メンタル不調に用いられる薬としては「抗うつ剤」や「抗不安薬」、「睡眠導入剤」などが挙げられますが、多くの患者に共通する課題として、次第に効果が薄れていく傾向、すなわち「薬剤耐性」が避けられない、という現実があるのです。

そのように薬に依存し治療が難航しているメンタル不調の患者は、どのような事がメンタル不調の原因と捉えているのでしょうか。大半の方々が訴えるのが「仕事や職場のストレス」です。これは若い世代も含め、幅広い年齢層に見受けられます。

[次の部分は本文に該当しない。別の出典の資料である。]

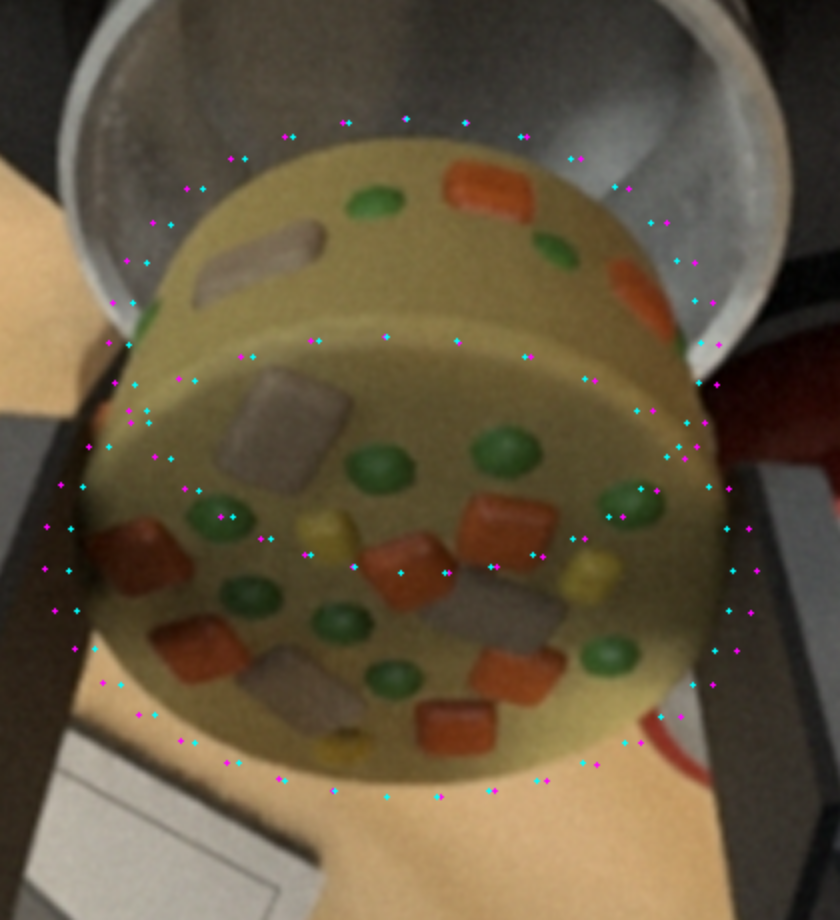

その仕事のストレスとは、どのような物があるのでしょうか。少し前までは「残業続きでイライラする」とか「深夜まで仕事が続き心身ともにヘトヘトだ」などという、長時間労働に起因する不調が多かったのですが、今は少し減ってきた印象です。

それと並んで多いのが「職場の人間関係やコミュニケーション」に関するストレスです。一頃は「上司にガミガミ言われてウツになった」などの訴えが多かったものです。いわゆる「パワハラ上司」によるストレスですが、さすがに減少傾向です。

依然として多いのが「職場のコミュニケーションが悪く、憂うつだ」とか「社内で対立や派閥争いがあり、気が滅入る」など、職場内の複雑な人間関係を反映したような心身の不調が少なくありません。これはむしろ増加傾向のようです。

そのような労働時間や社内コミュニケーションに関係した根深い問題が、社員の心身のストレス要因となっているのは確かですが、それにより実際に体調やメンタルを病んでしまうかどうかには、たいへん大きな個人差があります。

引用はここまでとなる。